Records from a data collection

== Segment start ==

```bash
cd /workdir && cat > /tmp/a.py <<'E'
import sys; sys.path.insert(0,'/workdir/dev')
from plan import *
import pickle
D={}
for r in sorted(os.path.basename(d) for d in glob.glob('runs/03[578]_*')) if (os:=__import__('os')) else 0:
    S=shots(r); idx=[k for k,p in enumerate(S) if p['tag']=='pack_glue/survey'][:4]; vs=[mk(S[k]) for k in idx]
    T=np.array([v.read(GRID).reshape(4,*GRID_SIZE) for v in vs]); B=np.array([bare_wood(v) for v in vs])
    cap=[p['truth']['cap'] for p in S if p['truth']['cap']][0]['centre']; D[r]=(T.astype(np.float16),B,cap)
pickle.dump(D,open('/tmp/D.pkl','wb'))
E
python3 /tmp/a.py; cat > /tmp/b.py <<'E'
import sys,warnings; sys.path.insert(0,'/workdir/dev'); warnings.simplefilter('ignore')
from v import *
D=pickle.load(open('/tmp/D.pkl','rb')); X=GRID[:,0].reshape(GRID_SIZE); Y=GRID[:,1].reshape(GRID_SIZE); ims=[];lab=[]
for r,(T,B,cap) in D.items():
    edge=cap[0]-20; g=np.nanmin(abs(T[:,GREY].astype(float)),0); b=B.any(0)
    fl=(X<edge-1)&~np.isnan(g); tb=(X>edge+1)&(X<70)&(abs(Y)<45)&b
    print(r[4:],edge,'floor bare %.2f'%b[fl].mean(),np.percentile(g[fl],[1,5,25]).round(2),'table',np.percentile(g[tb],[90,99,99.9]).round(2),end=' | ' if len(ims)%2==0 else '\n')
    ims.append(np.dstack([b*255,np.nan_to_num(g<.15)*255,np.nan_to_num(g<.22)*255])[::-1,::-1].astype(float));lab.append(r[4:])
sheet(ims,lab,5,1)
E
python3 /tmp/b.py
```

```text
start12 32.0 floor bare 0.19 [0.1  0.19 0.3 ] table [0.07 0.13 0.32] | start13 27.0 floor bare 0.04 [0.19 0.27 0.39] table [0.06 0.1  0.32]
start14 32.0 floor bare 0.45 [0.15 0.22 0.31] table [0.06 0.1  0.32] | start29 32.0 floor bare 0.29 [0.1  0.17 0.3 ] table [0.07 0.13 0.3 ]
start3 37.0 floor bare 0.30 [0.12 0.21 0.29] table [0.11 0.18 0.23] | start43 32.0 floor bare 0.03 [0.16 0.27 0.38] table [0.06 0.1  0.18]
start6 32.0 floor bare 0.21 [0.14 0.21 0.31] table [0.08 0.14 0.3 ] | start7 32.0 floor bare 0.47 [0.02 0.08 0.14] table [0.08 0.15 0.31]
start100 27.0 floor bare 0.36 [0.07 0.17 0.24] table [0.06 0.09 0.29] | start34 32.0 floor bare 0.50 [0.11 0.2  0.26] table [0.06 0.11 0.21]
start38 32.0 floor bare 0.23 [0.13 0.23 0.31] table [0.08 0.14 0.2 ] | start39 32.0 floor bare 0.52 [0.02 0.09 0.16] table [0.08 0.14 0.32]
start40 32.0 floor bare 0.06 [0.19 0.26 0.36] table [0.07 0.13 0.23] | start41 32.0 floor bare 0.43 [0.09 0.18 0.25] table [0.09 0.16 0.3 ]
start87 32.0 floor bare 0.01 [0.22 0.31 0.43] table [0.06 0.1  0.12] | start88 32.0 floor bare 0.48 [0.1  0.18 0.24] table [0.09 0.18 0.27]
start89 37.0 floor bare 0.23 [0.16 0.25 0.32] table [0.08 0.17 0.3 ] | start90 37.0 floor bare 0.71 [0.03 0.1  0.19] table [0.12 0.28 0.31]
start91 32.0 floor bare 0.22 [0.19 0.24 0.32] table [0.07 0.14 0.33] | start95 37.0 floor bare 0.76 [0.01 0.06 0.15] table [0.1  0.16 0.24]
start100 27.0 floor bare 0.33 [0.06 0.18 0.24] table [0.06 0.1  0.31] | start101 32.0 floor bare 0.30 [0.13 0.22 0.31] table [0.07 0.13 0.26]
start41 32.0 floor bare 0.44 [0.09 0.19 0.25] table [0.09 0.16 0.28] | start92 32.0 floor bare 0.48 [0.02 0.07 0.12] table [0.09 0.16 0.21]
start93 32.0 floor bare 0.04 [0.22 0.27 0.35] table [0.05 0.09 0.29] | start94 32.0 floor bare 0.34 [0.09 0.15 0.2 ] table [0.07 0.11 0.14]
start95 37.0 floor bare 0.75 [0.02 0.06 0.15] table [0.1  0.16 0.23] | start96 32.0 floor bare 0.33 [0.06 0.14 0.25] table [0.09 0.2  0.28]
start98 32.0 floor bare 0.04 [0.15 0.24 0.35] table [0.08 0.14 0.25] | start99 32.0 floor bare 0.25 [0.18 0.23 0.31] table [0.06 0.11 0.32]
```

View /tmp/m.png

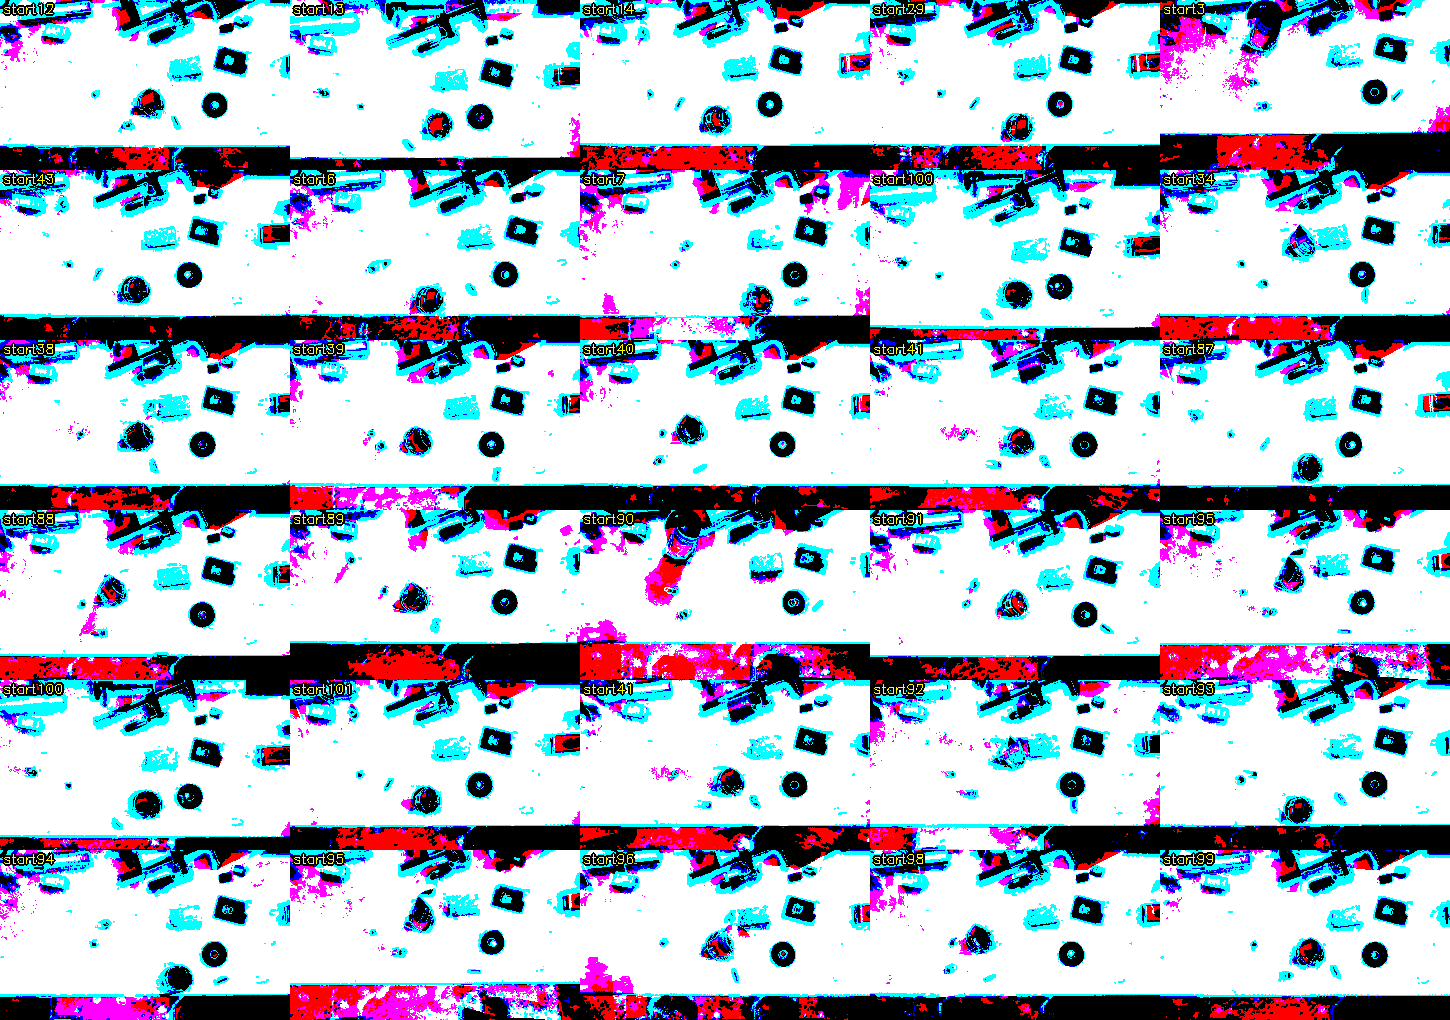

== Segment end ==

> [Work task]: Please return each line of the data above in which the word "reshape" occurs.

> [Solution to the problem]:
    T=np.array([v.read(GRID).reshape(4,*GRID_SIZE) for v in vs]); B=np.array([bare_wood(v) for v in vs])
D=pickle.load(open('/tmp/D.pkl','rb')); X=GRID[:,0].reshape(GRID_SIZE); Y=GRID[:,1].reshape(GRID_SIZE); ims=[];lab=[]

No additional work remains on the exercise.